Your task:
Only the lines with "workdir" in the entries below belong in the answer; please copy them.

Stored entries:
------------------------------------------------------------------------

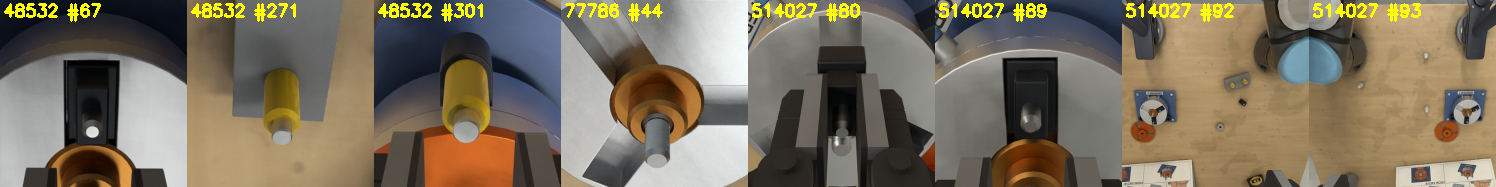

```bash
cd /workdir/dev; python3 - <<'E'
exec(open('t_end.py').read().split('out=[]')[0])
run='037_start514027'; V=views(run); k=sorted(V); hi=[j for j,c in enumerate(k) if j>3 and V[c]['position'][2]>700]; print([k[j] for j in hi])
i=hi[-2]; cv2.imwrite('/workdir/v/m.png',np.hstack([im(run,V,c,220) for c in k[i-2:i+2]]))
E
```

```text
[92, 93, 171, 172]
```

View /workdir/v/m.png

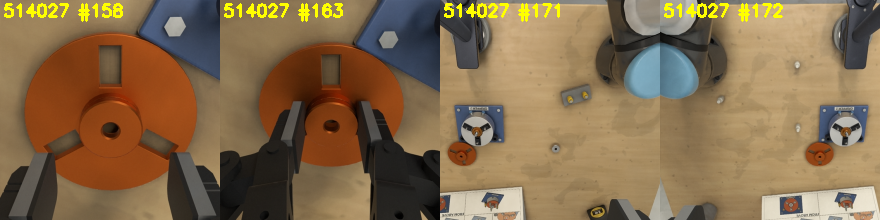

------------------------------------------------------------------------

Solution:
cd /workdir/dev; python3 - <<'E'
i=hi[-2]; cv2.imwrite('/workdir/v/m.png',np.hstack([im(run,V,c,220) for c in k[i-2:i+2]]))
View /workdir/v/m.png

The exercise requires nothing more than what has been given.